Now change $1F82 and $1F86 both to $9F, and $1F84 to $5F. You can probably see now how this could easily become a maze or some other similar structure.

So far this has been reasonably straightforward, but the horizontal extensions add significant complexity. The most important things to recall are that extensions apply to whole rows, and that 8x extensions can be applied to each individual row but x2 and x4 extensions are applied to groups of four rows. As a reminder, here is the table showing extension assignments:

Extension registers
Register 7 6 5 4 3 2 1 0
  Extend group x1,2,4 Extend row x8
$1FA8 Rows 1-4 4B 4A 3 2B 2A 1
$1FA9 Rows 5-8 8B 8A 7 6B 6A 5
$1FAA Rows 9-12 12B 12A 11 10B 10A 9
$1FAB Rows 13-16 16B 16A 15 14B 14A 13
$1FAC Rows 17-20 20B 20A 19 18B 18A 17
Group extension
Extension    7        6    
x1 0 0
x2 0 1
x1 1 0
x4 1 1

Currently all extension registers are set to $09, which only extends the odd numbered rows (the 2 line bars) to 8 pixels.

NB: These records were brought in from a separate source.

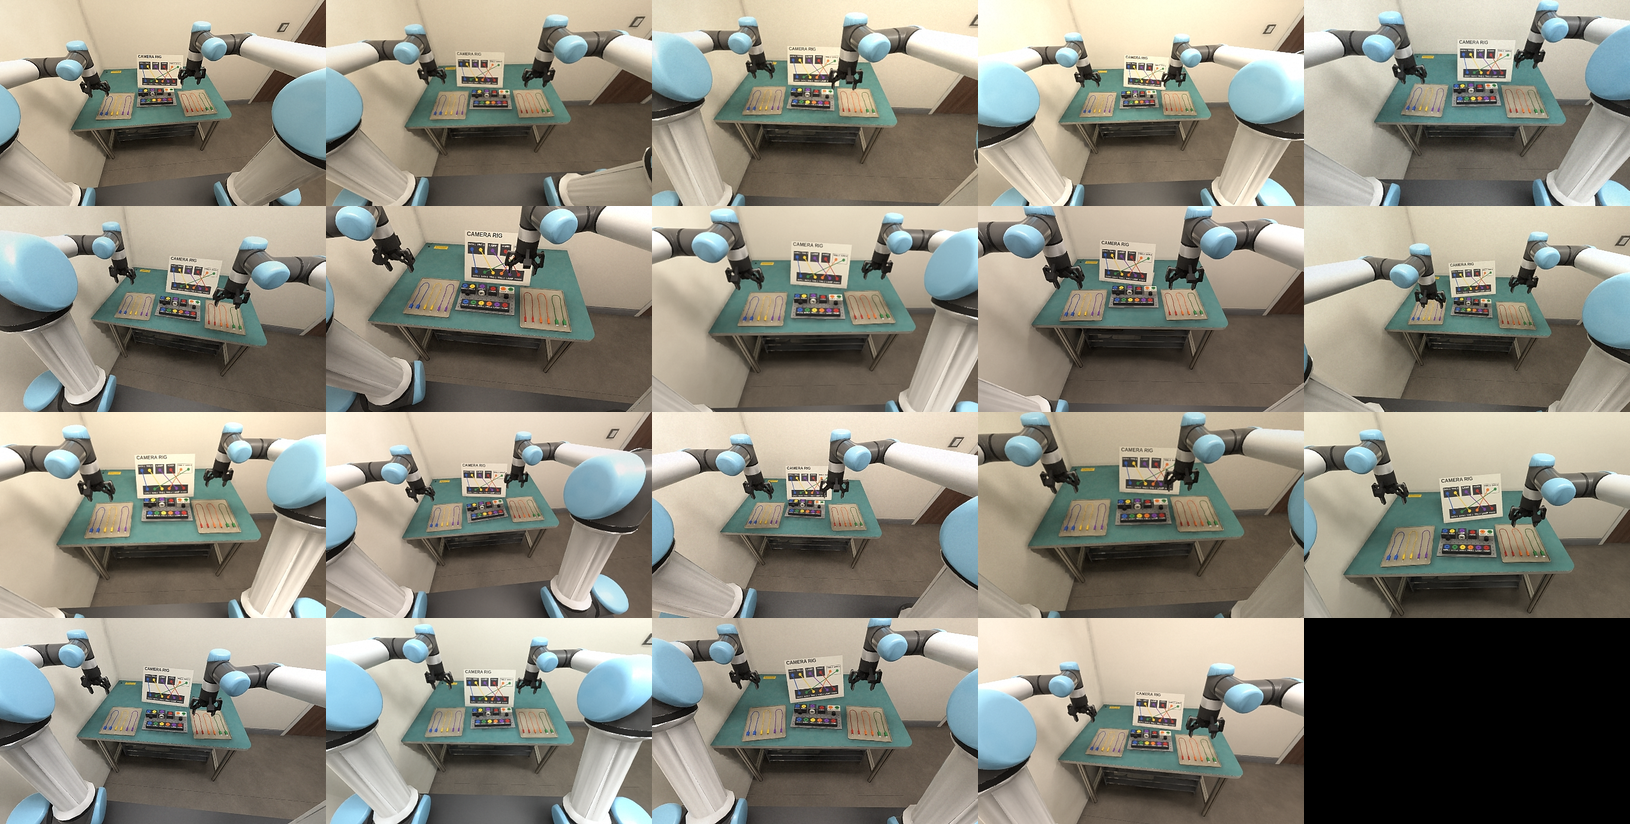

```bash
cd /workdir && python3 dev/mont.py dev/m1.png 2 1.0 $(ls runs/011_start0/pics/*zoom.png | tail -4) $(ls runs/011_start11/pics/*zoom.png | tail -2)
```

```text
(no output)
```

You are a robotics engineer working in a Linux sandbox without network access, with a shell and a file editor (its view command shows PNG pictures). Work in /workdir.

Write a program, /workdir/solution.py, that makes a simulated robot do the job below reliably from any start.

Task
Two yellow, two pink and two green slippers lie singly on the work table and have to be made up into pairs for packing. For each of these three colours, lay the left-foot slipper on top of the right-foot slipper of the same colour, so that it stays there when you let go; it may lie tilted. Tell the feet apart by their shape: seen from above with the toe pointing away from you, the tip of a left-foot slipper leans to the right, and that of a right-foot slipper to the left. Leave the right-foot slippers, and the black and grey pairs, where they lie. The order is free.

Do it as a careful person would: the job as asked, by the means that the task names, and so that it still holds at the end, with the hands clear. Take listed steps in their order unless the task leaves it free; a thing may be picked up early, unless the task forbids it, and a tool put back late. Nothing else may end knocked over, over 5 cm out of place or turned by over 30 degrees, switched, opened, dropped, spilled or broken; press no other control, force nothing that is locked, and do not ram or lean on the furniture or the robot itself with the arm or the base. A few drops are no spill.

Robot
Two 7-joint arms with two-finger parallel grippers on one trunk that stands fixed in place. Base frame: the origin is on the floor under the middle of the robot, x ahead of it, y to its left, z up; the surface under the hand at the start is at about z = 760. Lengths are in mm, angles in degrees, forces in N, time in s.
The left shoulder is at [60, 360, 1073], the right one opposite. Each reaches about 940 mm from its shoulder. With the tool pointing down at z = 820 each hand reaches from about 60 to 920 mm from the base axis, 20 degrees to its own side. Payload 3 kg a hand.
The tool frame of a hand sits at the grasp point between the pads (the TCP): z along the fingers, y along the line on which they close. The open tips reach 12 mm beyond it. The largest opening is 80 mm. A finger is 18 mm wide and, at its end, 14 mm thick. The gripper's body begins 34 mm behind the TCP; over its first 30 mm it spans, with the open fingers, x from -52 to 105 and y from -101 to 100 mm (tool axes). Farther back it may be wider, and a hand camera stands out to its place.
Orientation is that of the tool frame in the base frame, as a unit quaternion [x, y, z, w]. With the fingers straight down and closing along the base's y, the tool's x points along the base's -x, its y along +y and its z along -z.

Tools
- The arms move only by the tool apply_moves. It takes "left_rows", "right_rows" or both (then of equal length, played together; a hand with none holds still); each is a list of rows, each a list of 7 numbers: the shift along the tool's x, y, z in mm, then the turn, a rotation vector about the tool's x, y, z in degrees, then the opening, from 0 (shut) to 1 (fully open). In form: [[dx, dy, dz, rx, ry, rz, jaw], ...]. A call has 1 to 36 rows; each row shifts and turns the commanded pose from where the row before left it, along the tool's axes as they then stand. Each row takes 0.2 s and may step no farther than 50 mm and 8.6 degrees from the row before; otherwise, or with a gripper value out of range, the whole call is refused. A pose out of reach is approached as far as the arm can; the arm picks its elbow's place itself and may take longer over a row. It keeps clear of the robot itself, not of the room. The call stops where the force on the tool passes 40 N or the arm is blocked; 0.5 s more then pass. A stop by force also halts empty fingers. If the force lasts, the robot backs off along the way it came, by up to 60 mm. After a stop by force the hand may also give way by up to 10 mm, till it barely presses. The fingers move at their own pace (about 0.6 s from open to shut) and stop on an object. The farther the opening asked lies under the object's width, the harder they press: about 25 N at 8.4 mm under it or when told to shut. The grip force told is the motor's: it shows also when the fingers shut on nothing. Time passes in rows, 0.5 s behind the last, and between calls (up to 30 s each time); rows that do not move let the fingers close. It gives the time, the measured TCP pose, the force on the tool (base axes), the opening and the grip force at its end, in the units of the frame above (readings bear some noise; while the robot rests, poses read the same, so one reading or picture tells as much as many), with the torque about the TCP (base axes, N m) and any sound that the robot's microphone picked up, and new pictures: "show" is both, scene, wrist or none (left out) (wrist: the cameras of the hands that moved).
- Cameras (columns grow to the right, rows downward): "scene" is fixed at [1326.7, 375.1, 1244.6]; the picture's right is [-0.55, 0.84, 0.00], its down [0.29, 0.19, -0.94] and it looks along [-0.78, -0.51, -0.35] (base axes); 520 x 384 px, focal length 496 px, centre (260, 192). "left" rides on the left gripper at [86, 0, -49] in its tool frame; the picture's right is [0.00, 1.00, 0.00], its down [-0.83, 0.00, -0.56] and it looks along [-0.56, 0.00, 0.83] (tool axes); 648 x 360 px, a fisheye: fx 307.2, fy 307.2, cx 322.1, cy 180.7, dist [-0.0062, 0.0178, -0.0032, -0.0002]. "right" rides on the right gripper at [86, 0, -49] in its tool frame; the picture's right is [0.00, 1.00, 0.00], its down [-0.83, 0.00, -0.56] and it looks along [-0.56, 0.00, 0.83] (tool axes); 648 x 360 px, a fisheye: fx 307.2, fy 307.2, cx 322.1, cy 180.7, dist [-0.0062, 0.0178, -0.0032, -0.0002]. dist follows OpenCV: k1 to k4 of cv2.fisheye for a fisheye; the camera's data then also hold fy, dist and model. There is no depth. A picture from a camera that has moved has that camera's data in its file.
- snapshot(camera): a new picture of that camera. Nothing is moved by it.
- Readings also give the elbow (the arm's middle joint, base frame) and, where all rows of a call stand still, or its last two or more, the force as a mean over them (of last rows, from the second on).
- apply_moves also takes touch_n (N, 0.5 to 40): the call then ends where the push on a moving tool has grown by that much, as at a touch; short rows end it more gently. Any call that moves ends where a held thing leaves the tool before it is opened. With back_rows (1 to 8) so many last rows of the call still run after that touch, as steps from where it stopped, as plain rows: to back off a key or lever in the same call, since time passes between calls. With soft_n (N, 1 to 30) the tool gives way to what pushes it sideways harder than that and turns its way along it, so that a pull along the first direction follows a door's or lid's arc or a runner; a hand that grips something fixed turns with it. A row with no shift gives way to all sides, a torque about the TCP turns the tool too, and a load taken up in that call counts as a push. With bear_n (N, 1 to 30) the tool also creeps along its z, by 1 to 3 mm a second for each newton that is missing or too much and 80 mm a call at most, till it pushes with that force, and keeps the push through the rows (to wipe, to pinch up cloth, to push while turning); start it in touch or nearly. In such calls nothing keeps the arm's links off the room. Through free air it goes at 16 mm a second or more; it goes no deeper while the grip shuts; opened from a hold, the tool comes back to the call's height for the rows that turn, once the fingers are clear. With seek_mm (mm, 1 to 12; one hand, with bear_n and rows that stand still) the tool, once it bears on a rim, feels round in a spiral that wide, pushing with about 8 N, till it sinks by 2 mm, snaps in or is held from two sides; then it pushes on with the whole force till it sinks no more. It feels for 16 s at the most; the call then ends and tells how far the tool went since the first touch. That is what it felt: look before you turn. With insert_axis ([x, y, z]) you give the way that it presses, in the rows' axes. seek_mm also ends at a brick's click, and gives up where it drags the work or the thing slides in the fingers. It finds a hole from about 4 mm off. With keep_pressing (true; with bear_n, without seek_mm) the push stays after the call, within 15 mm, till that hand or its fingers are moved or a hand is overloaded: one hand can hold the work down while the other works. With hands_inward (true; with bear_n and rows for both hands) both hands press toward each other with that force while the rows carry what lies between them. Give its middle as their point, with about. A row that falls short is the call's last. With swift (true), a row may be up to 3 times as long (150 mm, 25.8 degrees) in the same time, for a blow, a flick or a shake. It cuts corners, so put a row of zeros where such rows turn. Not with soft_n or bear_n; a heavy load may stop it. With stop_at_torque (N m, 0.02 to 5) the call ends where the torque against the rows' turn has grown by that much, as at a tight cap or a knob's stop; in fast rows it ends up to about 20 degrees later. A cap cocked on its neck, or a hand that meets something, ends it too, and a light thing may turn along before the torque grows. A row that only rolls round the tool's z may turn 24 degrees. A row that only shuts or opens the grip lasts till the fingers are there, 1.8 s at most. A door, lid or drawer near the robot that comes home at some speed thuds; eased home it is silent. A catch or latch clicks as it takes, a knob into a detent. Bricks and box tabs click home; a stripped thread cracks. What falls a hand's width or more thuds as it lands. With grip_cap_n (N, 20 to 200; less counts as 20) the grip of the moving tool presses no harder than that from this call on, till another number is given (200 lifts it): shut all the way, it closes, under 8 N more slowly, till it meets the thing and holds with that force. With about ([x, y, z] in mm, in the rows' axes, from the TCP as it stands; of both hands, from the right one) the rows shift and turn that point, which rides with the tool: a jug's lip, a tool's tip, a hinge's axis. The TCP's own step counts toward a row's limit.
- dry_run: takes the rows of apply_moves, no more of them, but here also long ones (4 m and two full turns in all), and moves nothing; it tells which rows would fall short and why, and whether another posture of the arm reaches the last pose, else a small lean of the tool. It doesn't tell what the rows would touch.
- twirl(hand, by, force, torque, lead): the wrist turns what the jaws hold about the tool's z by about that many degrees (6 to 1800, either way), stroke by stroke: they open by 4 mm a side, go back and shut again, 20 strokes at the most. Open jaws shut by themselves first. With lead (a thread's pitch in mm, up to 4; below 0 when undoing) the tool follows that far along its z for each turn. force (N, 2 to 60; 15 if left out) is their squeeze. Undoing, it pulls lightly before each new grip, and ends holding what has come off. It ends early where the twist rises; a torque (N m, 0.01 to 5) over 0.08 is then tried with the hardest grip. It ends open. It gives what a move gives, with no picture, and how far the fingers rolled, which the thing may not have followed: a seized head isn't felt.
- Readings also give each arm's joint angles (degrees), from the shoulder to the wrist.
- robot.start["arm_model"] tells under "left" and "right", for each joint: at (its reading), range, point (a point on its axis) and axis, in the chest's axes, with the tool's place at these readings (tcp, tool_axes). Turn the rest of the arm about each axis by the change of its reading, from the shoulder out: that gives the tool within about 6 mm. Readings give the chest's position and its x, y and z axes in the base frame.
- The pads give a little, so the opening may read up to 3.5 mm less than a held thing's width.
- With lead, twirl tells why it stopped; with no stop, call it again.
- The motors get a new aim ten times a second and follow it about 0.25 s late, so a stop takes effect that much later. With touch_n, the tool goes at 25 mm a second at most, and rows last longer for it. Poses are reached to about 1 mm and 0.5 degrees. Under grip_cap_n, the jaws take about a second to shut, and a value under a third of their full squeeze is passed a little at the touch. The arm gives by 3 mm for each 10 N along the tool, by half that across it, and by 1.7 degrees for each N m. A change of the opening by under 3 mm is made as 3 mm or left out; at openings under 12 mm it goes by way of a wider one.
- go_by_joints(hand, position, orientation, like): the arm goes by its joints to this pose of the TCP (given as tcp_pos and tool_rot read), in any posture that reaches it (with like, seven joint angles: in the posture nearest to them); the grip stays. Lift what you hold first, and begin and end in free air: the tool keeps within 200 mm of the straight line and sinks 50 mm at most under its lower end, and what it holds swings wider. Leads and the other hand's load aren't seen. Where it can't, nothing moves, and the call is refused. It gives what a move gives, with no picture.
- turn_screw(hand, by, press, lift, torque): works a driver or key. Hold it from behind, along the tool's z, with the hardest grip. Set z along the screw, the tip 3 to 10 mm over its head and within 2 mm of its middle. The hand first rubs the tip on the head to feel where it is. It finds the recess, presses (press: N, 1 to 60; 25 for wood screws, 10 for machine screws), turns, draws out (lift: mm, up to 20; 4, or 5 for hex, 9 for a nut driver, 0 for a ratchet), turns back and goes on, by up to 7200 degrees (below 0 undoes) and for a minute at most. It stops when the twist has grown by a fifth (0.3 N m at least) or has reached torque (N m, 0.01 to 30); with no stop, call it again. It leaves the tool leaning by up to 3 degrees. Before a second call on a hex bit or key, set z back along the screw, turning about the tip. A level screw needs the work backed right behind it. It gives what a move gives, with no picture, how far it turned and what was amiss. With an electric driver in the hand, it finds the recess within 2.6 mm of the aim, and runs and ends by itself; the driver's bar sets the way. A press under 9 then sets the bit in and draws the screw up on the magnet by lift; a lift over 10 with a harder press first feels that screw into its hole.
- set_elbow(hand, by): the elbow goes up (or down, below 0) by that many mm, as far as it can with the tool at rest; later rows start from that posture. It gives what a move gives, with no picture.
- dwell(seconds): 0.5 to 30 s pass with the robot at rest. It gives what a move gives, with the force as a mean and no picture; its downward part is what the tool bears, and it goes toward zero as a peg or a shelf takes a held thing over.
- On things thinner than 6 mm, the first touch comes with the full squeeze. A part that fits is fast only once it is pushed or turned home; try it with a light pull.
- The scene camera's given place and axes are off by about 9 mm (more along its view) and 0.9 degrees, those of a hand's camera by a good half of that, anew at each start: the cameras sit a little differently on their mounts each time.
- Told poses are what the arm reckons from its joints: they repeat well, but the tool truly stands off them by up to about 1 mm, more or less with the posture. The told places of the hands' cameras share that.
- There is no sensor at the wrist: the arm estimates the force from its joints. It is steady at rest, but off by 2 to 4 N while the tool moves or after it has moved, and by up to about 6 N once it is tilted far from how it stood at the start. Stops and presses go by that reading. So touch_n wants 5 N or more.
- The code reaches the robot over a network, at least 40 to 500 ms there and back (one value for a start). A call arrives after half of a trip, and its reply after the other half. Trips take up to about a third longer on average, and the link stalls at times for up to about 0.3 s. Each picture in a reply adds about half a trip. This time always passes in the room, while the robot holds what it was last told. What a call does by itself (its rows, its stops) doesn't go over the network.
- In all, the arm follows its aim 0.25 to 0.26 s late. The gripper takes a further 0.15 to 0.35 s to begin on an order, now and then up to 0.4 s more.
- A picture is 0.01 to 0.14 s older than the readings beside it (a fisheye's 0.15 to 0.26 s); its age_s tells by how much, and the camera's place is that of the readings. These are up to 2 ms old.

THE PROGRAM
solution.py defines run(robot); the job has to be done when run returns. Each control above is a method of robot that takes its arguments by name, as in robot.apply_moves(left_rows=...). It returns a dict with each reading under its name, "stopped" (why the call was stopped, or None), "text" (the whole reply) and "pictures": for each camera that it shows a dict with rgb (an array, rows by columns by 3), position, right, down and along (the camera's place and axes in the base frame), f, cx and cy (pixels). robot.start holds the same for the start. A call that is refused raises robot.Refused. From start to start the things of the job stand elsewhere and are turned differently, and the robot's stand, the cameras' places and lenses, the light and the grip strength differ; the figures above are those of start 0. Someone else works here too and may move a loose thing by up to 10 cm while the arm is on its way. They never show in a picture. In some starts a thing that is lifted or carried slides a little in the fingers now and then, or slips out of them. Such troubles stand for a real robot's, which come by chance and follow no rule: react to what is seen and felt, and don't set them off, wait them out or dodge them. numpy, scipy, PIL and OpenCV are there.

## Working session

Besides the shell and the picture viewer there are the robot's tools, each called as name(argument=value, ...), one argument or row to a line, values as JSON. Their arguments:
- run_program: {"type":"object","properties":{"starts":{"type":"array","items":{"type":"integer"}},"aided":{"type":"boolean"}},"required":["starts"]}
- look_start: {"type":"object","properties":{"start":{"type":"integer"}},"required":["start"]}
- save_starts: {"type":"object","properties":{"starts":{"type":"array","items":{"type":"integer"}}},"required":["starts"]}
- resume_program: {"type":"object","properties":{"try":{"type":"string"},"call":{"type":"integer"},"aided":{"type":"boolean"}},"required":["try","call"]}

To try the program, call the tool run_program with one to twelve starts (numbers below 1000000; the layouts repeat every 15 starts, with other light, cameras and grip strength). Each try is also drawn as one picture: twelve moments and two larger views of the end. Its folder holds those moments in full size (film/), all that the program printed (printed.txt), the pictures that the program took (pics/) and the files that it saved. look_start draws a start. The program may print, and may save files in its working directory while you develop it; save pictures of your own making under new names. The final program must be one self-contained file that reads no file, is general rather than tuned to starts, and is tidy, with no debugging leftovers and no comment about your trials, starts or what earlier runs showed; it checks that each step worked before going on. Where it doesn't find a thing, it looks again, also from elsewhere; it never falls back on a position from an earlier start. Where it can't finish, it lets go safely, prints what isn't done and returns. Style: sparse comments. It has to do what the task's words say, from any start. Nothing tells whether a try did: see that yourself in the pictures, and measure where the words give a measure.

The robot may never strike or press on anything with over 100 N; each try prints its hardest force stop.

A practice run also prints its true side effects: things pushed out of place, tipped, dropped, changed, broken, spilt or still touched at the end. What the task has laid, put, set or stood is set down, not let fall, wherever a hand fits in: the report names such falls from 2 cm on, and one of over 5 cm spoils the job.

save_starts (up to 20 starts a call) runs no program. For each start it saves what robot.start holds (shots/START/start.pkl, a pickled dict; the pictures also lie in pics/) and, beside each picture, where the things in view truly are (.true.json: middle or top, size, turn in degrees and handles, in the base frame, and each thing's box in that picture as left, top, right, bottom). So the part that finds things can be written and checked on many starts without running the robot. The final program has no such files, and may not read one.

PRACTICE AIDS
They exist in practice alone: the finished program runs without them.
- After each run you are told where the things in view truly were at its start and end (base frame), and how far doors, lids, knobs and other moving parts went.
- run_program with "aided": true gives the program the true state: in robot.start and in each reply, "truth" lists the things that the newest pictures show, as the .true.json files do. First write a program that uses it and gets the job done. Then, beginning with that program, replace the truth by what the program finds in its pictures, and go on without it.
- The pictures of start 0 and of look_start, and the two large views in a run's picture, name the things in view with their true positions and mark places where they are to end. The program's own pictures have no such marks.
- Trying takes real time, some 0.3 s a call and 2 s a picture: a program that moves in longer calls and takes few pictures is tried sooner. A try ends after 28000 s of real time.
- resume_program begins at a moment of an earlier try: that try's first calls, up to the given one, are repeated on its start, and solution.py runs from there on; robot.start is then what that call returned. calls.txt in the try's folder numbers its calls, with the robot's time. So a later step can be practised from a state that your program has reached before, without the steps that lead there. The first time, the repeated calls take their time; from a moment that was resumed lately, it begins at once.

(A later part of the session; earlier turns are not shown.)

Change extension register $1FA8 to $0B. This adds a x8 extension to all the active vertical bars in the top half of row 2.

Now change $1FA9 to $C9. This extends all the active bars in the second group to 4 pixels. Likewise, all active bars in the bottom group can extended to 2 pixels by setting register $1FAC to $49. You should now see this in the emulator screen:


There was a bug in the program when it was first run and the top part of the grid is corrupted. Can you tell which lines of code had to be added to the tutorial code to fix this?

Grid designEdit

Background worksheet available for download in sizes up to 1,650 × 1,275 pixels suitable for printing.

This worksheet should help with the design and programming of background grids.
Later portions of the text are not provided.